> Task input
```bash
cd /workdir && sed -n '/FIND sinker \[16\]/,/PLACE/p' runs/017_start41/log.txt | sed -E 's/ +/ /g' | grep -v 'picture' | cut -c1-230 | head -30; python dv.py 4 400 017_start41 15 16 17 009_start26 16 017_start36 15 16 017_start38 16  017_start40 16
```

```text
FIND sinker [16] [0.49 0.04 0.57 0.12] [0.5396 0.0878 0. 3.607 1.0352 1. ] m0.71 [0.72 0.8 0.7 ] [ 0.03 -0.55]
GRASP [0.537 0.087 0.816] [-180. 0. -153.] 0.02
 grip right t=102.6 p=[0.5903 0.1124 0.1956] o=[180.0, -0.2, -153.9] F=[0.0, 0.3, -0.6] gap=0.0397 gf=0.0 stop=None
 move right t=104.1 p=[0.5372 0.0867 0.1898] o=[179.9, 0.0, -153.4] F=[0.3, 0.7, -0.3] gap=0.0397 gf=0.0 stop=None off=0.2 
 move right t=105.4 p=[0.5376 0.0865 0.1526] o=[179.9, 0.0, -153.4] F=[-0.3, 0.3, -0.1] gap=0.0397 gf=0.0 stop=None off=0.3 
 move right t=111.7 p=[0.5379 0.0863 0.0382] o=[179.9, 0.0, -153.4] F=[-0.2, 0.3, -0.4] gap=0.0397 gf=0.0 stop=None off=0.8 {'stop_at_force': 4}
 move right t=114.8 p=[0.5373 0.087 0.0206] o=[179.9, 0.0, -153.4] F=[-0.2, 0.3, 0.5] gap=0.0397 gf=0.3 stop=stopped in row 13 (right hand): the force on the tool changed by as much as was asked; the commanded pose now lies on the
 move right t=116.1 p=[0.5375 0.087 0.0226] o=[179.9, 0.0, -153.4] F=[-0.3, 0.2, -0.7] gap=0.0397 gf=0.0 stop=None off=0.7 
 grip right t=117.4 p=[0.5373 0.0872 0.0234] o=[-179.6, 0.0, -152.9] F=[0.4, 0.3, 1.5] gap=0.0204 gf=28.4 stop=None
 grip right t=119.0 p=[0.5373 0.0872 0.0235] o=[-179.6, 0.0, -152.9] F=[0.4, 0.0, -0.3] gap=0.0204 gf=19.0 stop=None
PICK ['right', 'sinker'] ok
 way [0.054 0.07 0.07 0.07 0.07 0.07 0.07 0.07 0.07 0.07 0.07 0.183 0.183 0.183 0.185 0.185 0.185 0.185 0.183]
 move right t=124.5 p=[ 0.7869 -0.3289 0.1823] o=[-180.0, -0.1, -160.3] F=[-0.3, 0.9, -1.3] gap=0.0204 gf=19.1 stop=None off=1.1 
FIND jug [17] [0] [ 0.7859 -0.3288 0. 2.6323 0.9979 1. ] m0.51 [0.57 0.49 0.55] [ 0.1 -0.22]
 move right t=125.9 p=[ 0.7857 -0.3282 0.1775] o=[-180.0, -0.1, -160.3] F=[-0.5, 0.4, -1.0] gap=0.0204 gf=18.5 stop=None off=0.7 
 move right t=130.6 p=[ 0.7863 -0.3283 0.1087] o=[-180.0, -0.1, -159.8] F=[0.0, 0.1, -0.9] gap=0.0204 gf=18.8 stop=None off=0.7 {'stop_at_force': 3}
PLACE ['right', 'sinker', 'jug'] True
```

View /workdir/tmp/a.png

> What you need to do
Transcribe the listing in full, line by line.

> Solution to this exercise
```bash
cd /workdir && sed -n '/FIND sinker \[16\]/,/PLACE/p' runs/017_start41/log.txt | sed -E 's/ +/ /g' | grep -v 'picture' | cut -c1-230 | head -30; python dv.py 4 400 017_start41 15 16 17 009_start26 16 017_start36 15 16 017_start38 16  017_start40 16
```

```text
FIND sinker [16] [0.49 0.04 0.57 0.12] [0.5396 0.0878 0. 3.607 1.0352 1. ] m0.71 [0.72 0.8 0.7 ] [ 0.03 -0.55]
GRASP [0.537 0.087 0.816] [-180. 0. -153.] 0.02
 grip right t=102.6 p=[0.5903 0.1124 0.1956] o=[180.0, -0.2, -153.9] F=[0.0, 0.3, -0.6] gap=0.0397 gf=0.0 stop=None
 move right t=104.1 p=[0.5372 0.0867 0.1898] o=[179.9, 0.0, -153.4] F=[0.3, 0.7, -0.3] gap=0.0397 gf=0.0 stop=None off=0.2 
 move right t=105.4 p=[0.5376 0.0865 0.1526] o=[179.9, 0.0, -153.4] F=[-0.3, 0.3, -0.1] gap=0.0397 gf=0.0 stop=None off=0.3 
 move right t=111.7 p=[0.5379 0.0863 0.0382] o=[179.9, 0.0, -153.4] F=[-0.2, 0.3, -0.4] gap=0.0397 gf=0.0 stop=None off=0.8 {'stop_at_force': 4}
 move right t=114.8 p=[0.5373 0.087 0.0206] o=[179.9, 0.0, -153.4] F=[-0.2, 0.3, 0.5] gap=0.0397 gf=0.3 stop=stopped in row 13 (right hand): the force on the tool changed by as much as was asked; the commanded pose now lies on the
 move right t=116.1 p=[0.5375 0.087 0.0226] o=[179.9, 0.0, -153.4] F=[-0.3, 0.2, -0.7] gap=0.0397 gf=0.0 stop=None off=0.7 
 grip right t=117.4 p=[0.5373 0.0872 0.0234] o=[-179.6, 0.0, -152.9] F=[0.4, 0.3, 1.5] gap=0.0204 gf=28.4 stop=None
 grip right t=119.0 p=[0.5373 0.0872 0.0235] o=[-179.6, 0.0, -152.9] F=[0.4, 0.0, -0.3] gap=0.0204 gf=19.0 stop=None
PICK ['right', 'sinker'] ok
 way [0.054 0.07 0.07 0.07 0.07 0.07 0.07 0.07 0.07 0.07 0.07 0.183 0.183 0.183 0.185 0.185 0.185 0.185 0.183]
 move right t=124.5 p=[ 0.7869 -0.3289 0.1823] o=[-180.0, -0.1, -160.3] F=[-0.3, 0.9, -1.3] gap=0.0204 gf=19.1 stop=None off=1.1 
FIND jug [17] [0] [ 0.7859 -0.3288 0. 2.6323 0.9979 1. ] m0.51 [0.57 0.49 0.55] [ 0.1 -0.22]
 move right t=125.9 p=[ 0.7857 -0.3282 0.1775] o=[-180.0, -0.1, -160.3] F=[-0.5, 0.4, -1.0] gap=0.0204 gf=18.5 stop=None off=0.7 
 move right t=130.6 p=[ 0.7863 -0.3283 0.1087] o=[-180.0, -0.1, -159.8] F=[0.0, 0.1, -0.9] gap=0.0204 gf=18.8 stop=None off=0.7 {'stop_at_force': 3}
PLACE ['right', 'sinker', 'jug'] True
```

View /workdir/tmp/a.png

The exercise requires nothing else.